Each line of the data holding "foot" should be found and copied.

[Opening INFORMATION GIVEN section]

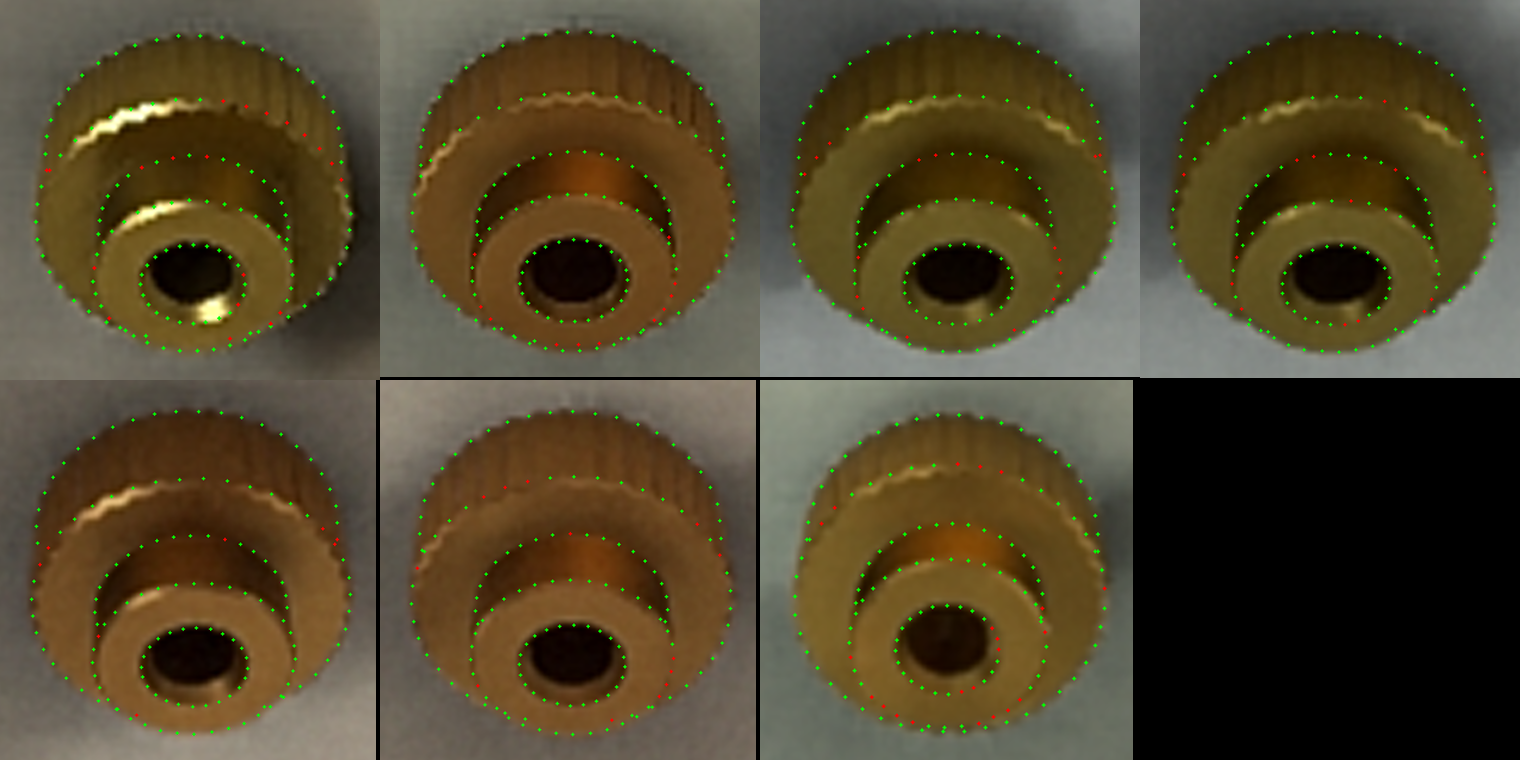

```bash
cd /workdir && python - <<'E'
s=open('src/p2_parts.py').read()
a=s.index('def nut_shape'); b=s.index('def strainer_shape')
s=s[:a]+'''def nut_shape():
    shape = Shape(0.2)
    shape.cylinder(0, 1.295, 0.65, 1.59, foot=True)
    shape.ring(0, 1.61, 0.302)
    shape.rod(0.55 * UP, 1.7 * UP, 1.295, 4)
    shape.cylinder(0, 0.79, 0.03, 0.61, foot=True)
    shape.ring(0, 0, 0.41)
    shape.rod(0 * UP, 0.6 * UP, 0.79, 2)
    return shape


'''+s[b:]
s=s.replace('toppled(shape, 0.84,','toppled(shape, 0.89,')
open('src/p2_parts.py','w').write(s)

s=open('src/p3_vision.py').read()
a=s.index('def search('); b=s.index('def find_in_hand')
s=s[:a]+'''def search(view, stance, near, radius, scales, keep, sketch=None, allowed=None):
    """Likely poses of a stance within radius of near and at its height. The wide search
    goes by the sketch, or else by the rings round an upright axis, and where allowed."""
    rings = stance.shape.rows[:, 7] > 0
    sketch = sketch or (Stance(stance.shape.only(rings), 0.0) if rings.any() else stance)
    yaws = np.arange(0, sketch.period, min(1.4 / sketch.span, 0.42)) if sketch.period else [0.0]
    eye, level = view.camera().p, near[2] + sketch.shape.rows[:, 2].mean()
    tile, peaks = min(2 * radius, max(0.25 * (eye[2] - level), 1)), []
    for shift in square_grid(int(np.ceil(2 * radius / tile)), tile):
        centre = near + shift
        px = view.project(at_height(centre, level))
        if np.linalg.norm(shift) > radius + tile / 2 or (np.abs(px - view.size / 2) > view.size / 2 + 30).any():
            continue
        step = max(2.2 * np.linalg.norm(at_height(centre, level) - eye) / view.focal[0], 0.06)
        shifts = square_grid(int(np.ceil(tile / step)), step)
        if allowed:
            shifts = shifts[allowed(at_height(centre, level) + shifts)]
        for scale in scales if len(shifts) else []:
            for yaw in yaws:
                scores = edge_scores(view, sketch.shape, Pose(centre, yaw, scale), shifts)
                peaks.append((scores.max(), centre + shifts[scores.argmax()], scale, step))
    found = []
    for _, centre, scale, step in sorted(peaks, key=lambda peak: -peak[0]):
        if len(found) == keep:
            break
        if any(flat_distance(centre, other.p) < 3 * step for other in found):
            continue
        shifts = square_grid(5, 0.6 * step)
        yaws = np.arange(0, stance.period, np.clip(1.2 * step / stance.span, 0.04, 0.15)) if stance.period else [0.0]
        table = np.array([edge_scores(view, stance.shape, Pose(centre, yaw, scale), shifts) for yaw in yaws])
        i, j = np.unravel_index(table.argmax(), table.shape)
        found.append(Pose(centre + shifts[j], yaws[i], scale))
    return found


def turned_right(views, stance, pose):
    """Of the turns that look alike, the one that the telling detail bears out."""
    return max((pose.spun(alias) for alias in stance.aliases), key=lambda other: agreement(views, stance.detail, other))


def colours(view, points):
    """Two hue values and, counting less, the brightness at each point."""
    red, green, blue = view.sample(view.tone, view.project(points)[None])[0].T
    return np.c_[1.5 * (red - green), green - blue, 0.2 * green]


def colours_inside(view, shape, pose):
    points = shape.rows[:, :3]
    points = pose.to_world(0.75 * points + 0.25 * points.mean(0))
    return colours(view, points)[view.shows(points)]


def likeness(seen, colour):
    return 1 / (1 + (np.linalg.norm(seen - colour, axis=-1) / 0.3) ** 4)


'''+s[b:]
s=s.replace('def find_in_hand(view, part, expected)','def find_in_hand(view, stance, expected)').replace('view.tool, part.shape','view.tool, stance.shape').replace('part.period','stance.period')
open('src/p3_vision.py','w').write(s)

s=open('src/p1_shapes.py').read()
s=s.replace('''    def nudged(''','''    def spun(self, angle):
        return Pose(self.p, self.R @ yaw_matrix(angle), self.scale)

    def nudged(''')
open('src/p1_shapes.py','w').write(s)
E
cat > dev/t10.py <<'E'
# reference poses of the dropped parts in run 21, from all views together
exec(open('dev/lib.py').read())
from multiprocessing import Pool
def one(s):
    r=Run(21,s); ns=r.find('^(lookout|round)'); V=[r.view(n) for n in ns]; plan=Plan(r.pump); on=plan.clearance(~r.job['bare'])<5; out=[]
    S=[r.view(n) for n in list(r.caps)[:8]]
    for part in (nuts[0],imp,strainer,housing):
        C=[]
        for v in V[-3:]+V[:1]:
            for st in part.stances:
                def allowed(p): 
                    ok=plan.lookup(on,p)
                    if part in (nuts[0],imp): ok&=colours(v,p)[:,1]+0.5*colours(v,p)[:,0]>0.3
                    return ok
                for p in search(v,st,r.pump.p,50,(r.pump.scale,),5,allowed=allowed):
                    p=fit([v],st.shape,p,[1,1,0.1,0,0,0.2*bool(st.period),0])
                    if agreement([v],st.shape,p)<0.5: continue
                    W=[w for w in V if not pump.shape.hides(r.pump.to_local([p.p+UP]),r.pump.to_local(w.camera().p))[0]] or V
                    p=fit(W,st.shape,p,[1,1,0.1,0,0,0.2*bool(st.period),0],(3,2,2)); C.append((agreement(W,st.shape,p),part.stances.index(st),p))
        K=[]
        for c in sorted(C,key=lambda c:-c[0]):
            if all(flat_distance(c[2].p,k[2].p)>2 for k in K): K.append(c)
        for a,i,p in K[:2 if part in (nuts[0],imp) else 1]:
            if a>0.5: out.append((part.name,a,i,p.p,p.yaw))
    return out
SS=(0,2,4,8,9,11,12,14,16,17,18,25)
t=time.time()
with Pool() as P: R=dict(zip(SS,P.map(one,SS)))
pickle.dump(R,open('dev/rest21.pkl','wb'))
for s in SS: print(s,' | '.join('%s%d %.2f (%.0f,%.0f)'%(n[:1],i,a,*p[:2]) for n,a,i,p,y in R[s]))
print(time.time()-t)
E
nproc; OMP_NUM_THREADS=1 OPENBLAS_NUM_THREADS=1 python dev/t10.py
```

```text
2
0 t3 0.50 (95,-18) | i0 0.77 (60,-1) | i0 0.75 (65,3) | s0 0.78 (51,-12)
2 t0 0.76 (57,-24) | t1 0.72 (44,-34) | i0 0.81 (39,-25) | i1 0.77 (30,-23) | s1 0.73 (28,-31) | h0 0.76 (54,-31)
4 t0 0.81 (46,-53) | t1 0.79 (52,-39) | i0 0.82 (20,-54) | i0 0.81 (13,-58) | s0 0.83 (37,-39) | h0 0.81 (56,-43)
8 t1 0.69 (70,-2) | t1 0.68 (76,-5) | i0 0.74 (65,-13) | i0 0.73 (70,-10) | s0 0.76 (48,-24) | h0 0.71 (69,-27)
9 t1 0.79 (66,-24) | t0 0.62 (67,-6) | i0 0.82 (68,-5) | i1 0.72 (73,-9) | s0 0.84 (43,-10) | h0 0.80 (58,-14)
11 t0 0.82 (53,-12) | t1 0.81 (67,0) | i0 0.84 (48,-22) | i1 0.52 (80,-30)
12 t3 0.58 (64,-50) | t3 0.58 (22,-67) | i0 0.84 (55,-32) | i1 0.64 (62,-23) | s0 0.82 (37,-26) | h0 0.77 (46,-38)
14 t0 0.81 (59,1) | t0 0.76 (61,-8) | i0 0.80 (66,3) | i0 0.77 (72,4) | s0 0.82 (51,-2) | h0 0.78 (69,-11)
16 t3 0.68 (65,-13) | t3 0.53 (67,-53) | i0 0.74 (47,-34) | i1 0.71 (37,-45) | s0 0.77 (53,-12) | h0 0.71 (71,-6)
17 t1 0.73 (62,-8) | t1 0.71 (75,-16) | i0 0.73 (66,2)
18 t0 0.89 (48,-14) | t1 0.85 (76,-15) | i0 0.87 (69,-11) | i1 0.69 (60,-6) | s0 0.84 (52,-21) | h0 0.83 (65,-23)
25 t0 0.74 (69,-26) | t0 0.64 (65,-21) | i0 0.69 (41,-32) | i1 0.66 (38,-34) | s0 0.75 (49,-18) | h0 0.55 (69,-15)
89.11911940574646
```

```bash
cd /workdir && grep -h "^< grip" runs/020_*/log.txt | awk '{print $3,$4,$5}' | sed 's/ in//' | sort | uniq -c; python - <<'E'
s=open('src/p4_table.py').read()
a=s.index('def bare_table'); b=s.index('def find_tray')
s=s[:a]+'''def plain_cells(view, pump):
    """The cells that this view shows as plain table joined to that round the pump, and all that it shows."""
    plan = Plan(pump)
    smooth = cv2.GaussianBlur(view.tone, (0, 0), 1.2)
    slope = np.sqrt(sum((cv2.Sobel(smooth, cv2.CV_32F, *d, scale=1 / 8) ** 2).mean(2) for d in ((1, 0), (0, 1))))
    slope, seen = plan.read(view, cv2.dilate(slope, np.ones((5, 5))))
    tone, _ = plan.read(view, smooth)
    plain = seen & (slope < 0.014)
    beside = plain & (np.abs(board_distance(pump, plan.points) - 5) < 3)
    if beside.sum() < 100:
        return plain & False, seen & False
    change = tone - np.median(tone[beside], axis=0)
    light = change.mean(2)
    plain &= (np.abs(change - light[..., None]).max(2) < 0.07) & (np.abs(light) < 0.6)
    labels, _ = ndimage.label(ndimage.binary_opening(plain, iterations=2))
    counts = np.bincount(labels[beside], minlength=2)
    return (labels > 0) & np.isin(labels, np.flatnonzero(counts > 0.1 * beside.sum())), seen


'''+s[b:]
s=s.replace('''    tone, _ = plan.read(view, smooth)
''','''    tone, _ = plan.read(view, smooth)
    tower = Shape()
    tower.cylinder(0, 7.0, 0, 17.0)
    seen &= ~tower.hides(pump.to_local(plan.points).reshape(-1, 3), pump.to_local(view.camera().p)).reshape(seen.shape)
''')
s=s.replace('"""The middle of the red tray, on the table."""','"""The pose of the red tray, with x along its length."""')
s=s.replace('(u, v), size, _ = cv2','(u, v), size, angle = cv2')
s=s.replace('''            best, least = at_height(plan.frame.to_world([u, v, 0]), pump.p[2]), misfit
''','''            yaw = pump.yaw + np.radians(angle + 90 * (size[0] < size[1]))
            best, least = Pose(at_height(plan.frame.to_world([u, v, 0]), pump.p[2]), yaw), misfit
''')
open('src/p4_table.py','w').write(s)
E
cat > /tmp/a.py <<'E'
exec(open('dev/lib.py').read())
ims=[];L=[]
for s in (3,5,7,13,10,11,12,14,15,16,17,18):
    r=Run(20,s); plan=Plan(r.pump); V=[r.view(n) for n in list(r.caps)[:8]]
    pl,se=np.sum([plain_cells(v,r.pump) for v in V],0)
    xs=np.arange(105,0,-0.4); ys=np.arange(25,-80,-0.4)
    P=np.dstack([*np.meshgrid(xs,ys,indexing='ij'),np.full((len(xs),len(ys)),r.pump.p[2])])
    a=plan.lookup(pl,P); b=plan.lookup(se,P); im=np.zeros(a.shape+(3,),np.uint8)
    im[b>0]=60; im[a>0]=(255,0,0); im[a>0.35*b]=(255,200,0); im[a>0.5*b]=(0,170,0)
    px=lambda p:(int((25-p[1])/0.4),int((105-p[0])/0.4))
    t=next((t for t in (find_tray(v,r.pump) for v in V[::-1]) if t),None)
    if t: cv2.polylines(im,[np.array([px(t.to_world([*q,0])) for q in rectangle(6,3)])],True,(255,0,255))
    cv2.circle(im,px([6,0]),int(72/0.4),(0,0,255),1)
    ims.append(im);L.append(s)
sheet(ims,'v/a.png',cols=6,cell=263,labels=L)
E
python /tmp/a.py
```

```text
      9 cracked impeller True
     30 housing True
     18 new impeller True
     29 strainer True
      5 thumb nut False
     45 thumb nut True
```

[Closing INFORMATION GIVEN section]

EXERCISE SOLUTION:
    shape.cylinder(0, 1.295, 0.65, 1.59, foot=True)
    shape.cylinder(0, 0.79, 0.03, 0.61, foot=True)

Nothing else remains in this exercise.